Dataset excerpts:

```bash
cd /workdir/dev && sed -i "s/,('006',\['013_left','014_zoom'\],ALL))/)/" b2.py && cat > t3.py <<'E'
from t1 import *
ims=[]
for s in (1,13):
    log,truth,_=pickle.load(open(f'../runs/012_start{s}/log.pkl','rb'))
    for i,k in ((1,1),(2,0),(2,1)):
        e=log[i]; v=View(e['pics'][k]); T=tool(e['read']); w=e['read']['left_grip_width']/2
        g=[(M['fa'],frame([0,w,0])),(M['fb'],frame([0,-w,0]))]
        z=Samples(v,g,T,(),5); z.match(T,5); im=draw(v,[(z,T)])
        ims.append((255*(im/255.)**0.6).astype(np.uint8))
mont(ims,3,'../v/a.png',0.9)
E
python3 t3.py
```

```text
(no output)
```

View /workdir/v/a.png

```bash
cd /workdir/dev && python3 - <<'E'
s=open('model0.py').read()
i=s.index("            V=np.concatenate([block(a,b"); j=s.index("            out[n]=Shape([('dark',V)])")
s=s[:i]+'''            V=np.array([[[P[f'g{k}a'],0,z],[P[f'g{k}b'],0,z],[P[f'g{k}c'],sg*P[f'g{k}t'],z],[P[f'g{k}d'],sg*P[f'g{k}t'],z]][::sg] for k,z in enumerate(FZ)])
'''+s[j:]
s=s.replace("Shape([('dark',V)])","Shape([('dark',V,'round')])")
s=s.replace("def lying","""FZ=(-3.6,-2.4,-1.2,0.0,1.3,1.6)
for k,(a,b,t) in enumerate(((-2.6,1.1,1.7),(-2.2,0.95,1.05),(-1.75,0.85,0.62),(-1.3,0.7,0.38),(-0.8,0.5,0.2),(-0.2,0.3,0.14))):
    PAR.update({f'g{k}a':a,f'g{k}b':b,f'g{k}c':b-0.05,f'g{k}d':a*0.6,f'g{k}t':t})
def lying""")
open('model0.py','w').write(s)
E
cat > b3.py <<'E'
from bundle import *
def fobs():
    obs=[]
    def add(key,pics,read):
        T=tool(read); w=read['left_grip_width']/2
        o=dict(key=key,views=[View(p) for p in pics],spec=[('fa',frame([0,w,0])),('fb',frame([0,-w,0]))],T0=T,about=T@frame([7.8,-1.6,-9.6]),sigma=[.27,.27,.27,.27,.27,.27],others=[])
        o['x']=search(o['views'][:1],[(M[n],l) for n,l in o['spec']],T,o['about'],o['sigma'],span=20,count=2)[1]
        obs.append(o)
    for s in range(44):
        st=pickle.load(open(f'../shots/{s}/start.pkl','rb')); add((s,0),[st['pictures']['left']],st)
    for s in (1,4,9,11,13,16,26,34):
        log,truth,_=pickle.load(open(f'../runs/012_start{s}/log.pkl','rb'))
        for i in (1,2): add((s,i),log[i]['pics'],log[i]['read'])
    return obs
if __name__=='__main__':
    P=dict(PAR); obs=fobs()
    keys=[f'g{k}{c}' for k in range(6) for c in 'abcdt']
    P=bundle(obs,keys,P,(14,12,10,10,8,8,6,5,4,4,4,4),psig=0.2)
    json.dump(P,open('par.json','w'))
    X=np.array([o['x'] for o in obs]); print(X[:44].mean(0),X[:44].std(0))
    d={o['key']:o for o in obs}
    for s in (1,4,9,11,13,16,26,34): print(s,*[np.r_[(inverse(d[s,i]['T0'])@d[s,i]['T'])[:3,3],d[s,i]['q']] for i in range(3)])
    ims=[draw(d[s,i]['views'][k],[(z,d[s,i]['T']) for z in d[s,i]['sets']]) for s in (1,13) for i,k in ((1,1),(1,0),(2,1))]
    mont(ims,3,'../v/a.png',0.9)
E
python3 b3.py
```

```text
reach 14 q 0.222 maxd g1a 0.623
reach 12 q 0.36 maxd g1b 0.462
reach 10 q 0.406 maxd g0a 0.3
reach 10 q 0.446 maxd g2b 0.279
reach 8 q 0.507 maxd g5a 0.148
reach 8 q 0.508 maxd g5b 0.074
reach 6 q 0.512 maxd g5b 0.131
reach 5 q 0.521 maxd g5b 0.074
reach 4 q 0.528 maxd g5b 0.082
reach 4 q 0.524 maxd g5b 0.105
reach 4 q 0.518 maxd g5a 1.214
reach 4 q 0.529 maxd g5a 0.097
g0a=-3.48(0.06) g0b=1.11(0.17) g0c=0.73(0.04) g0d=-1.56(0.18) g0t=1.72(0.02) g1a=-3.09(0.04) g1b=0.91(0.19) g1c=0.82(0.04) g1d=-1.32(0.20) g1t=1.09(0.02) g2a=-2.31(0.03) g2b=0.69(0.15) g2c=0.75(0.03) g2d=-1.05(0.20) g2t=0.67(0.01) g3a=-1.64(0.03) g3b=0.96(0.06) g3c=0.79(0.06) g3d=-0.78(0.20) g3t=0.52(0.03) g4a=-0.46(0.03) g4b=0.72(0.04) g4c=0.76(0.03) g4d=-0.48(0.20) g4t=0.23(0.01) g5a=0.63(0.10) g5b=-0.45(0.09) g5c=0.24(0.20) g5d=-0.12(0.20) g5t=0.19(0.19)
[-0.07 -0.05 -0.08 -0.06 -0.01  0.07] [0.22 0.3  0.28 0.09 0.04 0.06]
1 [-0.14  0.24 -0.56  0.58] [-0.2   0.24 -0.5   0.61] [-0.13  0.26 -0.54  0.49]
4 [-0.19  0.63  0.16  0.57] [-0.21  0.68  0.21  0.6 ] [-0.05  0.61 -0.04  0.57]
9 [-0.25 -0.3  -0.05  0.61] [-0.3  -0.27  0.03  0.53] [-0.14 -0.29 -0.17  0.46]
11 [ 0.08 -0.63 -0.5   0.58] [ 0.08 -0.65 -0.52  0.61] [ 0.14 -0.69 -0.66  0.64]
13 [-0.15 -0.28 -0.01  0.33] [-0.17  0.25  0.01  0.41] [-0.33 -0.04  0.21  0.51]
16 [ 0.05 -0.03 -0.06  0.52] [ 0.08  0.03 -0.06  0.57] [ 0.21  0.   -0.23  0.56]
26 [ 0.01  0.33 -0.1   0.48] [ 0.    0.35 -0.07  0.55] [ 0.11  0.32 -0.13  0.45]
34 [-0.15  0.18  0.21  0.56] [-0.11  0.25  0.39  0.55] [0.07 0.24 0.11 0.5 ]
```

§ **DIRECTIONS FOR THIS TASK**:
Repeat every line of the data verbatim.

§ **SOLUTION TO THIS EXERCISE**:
```bash
cd /workdir/dev && sed -i "s/,('006',\['013_left','014_zoom'\],ALL))/)/" b2.py && cat > t3.py <<'E'
from t1 import *
ims=[]
for s in (1,13):
    log,truth,_=pickle.load(open(f'../runs/012_start{s}/log.pkl','rb'))
    for i,k in ((1,1),(2,0),(2,1)):
        e=log[i]; v=View(e['pics'][k]); T=tool(e['read']); w=e['read']['left_grip_width']/2
        g=[(M['fa'],frame([0,w,0])),(M['fb'],frame([0,-w,0]))]
        z=Samples(v,g,T,(),5); z.match(T,5); im=draw(v,[(z,T)])
        ims.append((255*(im/255.)**0.6).astype(np.uint8))
mont(ims,3,'../v/a.png',0.9)
E
python3 t3.py
```

```text
(no output)
```

View /workdir/v/a.png

```bash
cd /workdir/dev && python3 - <<'E'
s=open('model0.py').read()
i=s.index("            V=np.concatenate([block(a,b"); j=s.index("            out[n]=Shape([('dark',V)])")
s=s[:i]+'''            V=np.array([[[P[f'g{k}a'],0,z],[P[f'g{k}b'],0,z],[P[f'g{k}c'],sg*P[f'g{k}t'],z],[P[f'g{k}d'],sg*P[f'g{k}t'],z]][::sg] for k,z in enumerate(FZ)])
'''+s[j:]
s=s.replace("Shape([('dark',V)])","Shape([('dark',V,'round')])")
s=s.replace("def lying","""FZ=(-3.6,-2.4,-1.2,0.0,1.3,1.6)
for k,(a,b,t) in enumerate(((-2.6,1.1,1.7),(-2.2,0.95,1.05),(-1.75,0.85,0.62),(-1.3,0.7,0.38),(-0.8,0.5,0.2),(-0.2,0.3,0.14))):
    PAR.update({f'g{k}a':a,f'g{k}b':b,f'g{k}c':b-0.05,f'g{k}d':a*0.6,f'g{k}t':t})
def lying""")
open('model0.py','w').write(s)
E
cat > b3.py <<'E'
from bundle import *
def fobs():
    obs=[]
    def add(key,pics,read):
        T=tool(read); w=read['left_grip_width']/2
        o=dict(key=key,views=[View(p) for p in pics],spec=[('fa',frame([0,w,0])),('fb',frame([0,-w,0]))],T0=T,about=T@frame([7.8,-1.6,-9.6]),sigma=[.27,.27,.27,.27,.27,.27],others=[])
        o['x']=search(o['views'][:1],[(M[n],l) for n,l in o['spec']],T,o['about'],o['sigma'],span=20,count=2)[1]
        obs.append(o)
    for s in range(44):
        st=pickle.load(open(f'../shots/{s}/start.pkl','rb')); add((s,0),[st['pictures']['left']],st)
    for s in (1,4,9,11,13,16,26,34):
        log,truth,_=pickle.load(open(f'../runs/012_start{s}/log.pkl','rb'))
        for i in (1,2): add((s,i),log[i]['pics'],log[i]['read'])
    return obs
if __name__=='__main__':
    P=dict(PAR); obs=fobs()
    keys=[f'g{k}{c}' for k in range(6) for c in 'abcdt']
    P=bundle(obs,keys,P,(14,12,10,10,8,8,6,5,4,4,4,4),psig=0.2)
    json.dump(P,open('par.json','w'))
    X=np.array([o['x'] for o in obs]); print(X[:44].mean(0),X[:44].std(0))
    d={o['key']:o for o in obs}
    for s in (1,4,9,11,13,16,26,34): print(s,*[np.r_[(inverse(d[s,i]['T0'])@d[s,i]['T'])[:3,3],d[s,i]['q']] for i in range(3)])
    ims=[draw(d[s,i]['views'][k],[(z,d[s,i]['T']) for z in d[s,i]['sets']]) for s in (1,13) for i,k in ((1,1),(1,0),(2,1))]
    mont(ims,3,'../v/a.png',0.9)
E
python3 b3.py
```

```text
reach 14 q 0.222 maxd g1a 0.623
reach 12 q 0.36 maxd g1b 0.462
reach 10 q 0.406 maxd g0a 0.3
reach 10 q 0.446 maxd g2b 0.279
reach 8 q 0.507 maxd g5a 0.148
reach 8 q 0.508 maxd g5b 0.074
reach 6 q 0.512 maxd g5b 0.131
reach 5 q 0.521 maxd g5b 0.074
reach 4 q 0.528 maxd g5b 0.082
reach 4 q 0.524 maxd g5b 0.105
reach 4 q 0.518 maxd g5a 1.214
reach 4 q 0.529 maxd g5a 0.097
g0a=-3.48(0.06) g0b=1.11(0.17) g0c=0.73(0.04) g0d=-1.56(0.18) g0t=1.72(0.02) g1a=-3.09(0.04) g1b=0.91(0.19) g1c=0.82(0.04) g1d=-1.32(0.20) g1t=1.09(0.02) g2a=-2.31(0.03) g2b=0.69(0.15) g2c=0.75(0.03) g2d=-1.05(0.20) g2t=0.67(0.01) g3a=-1.64(0.03) g3b=0.96(0.06) g3c=0.79(0.06) g3d=-0.78(0.20) g3t=0.52(0.03) g4a=-0.46(0.03) g4b=0.72(0.04) g4c=0.76(0.03) g4d=-0.48(0.20) g4t=0.23(0.01) g5a=0.63(0.10) g5b=-0.45(0.09) g5c=0.24(0.20) g5d=-0.12(0.20) g5t=0.19(0.19)
[-0.07 -0.05 -0.08 -0.06 -0.01  0.07] [0.22 0.3  0.28 0.09 0.04 0.06]
1 [-0.14  0.24 -0.56  0.58] [-0.2   0.24 -0.5   0.61] [-0.13  0.26 -0.54  0.49]
4 [-0.19  0.63  0.16  0.57] [-0.21  0.68  0.21  0.6 ] [-0.05  0.61 -0.04  0.57]
9 [-0.25 -0.3  -0.05  0.61] [-0.3  -0.27  0.03  0.53] [-0.14 -0.29 -0.17  0.46]
11 [ 0.08 -0.63 -0.5   0.58] [ 0.08 -0.65 -0.52  0.61] [ 0.14 -0.69 -0.66  0.64]
13 [-0.15 -0.28 -0.01  0.33] [-0.17  0.25  0.01  0.41] [-0.33 -0.04  0.21  0.51]
16 [ 0.05 -0.03 -0.06  0.52] [ 0.08  0.03 -0.06  0.57] [ 0.21  0.   -0.23  0.56]
26 [ 0.01  0.33 -0.1   0.48] [ 0.    0.35 -0.07  0.55] [ 0.11  0.32 -0.13  0.45]
34 [-0.15  0.18  0.21  0.56] [-0.11  0.25  0.39  0.55] [0.07 0.24 0.11 0.5 ]
```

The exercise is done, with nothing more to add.